Boosting UK investment with opt-out savings
If we introduced an additional investment scheme whereby people put 3% of their wages or salary into a passive private investment scheme (but could opt out), it would add to investment and growth.
Participation would be high because defaults work. UK auto-enrolment (AE) shows participation above 85% and over 22m people saving, driven more by defaults than by incentives. A parallel opt-out 3% scheme would be likely to see a similar take-up.
A passive fund would not necessarily add much to UK investment because a global tracker would mostly buy non-UK assets. But a bias toward UK investment could be introduced.
If this sat inside workplace benefits, we would likely want charges to be at or below the 0.75% default charge cap used in auto-enrolment schemes.
This scheme would be additional to pensions, not a rival. It could be deliveredthrough existing AE/DC plans as an auto-escalation step, starting at 1% a year to reach 3% with an opt-out. This avoids cannibalizing pension saving and uses existing payroll and governance.
A fixed cash top-up would be cheaper to give than an NI rate cut. Flat money bonuses, such as £100 per year to those who stick with the extra 3%, are cheaper, more progressive, and empirically more salient than a percentage NI or tax relief.

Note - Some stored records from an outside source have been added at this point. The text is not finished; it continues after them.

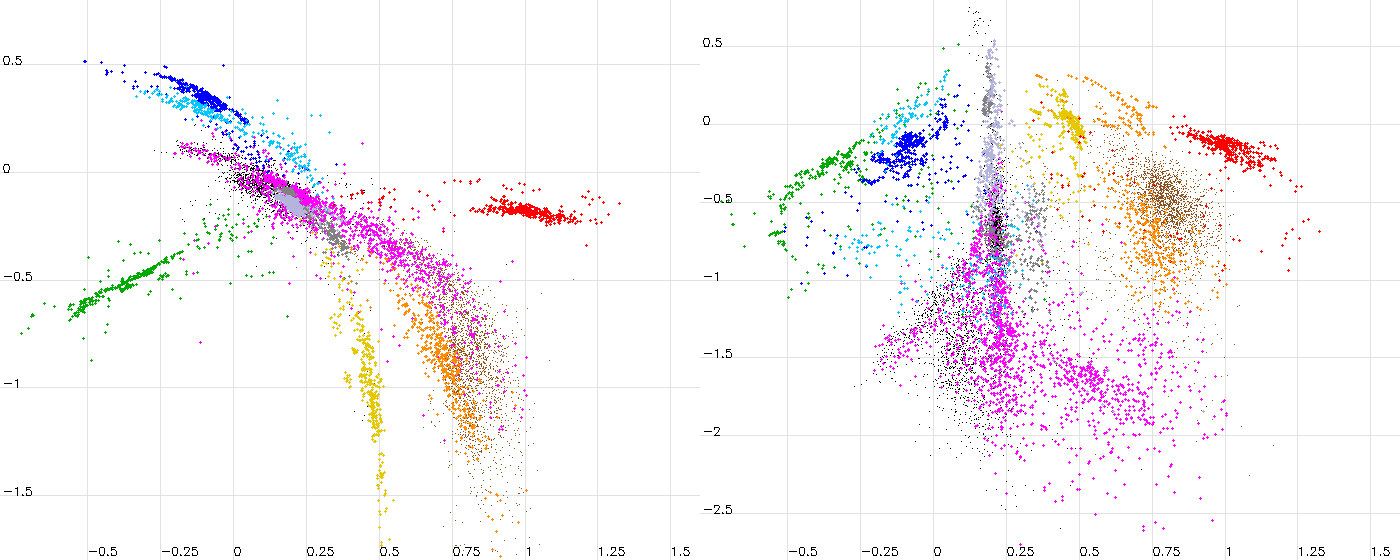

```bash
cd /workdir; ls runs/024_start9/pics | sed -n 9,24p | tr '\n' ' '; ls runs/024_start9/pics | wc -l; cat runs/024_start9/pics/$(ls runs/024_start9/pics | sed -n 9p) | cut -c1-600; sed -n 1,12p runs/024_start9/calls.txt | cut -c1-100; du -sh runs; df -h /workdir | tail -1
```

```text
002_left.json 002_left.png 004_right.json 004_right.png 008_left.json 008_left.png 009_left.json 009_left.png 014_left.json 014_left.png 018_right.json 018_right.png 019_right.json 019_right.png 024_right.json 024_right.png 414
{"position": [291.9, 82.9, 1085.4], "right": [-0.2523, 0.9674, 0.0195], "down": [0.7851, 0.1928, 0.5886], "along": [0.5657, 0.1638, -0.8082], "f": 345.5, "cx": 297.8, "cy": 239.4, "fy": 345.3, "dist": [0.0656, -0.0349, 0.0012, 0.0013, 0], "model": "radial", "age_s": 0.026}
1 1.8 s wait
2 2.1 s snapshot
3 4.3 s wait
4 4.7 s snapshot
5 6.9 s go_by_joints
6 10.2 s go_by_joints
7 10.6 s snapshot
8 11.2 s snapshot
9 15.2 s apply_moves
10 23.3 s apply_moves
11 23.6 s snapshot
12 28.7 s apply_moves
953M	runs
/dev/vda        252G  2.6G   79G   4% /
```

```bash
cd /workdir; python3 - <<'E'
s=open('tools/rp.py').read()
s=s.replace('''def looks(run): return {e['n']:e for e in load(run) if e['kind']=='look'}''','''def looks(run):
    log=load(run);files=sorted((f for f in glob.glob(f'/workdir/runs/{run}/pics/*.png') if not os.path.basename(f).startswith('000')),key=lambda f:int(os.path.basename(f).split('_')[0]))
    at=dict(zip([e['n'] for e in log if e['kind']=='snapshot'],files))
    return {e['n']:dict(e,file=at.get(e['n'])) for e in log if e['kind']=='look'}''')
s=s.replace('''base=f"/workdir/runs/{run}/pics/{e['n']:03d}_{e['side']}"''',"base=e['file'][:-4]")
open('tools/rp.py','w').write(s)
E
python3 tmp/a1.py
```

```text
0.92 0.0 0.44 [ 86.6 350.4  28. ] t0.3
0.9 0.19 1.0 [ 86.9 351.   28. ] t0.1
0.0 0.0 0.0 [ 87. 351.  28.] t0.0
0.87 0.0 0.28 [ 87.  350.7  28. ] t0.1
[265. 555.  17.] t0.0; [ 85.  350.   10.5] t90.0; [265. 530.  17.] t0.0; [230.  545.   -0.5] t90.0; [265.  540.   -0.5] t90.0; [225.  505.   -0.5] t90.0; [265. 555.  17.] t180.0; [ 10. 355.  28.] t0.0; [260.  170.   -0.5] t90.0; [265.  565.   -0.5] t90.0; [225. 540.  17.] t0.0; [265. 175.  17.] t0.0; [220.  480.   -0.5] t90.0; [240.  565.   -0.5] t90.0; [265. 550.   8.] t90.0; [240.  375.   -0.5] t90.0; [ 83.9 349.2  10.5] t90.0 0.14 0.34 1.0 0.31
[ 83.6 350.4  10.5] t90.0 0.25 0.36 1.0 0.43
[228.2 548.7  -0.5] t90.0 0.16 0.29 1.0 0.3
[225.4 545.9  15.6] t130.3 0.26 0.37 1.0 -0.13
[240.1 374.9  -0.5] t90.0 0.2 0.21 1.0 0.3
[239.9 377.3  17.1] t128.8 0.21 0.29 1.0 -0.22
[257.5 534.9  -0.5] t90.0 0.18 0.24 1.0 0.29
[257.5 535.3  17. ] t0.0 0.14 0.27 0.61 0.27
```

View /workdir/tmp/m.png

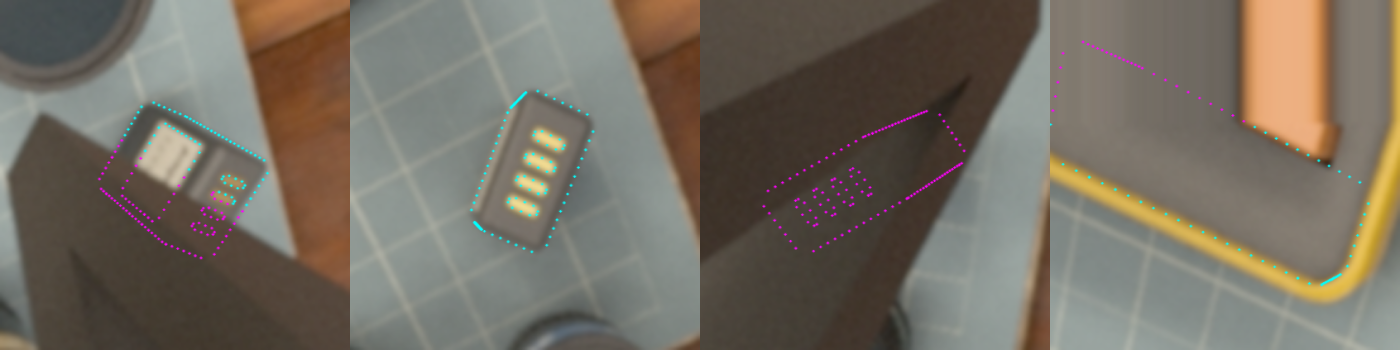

Evidence suggests financial incentives shift saving at the margin, but defaults do most of the heavy lifting, so the incentive should be kept simple and capped
As proposed, such a scheme would be good at boosting saving, but would need intervention to steer money to UK investment. The best route would build on AE, auto-escalate, contributions alongside pensions, and to allow a prudent, value-for-money UK growth element (Mansion House-style). That aligns behaviour with the growth objective, leverages existing governance, and avoids a costly new NI carve-out.
A major advantage of such a scheme is that it would make people less reliant on the state for their needs when they become older. These funds, taking average wages and realistic interest rates, could yield a nest-egg of £750,000 over contributions from the age of 20 to 70.
The problem would be that future predatory Chancellors and an acquisitive Treasury would find some ways to seize some of these sums for themselves, so it would be helpful if some kind of constitutional protection could prevent that.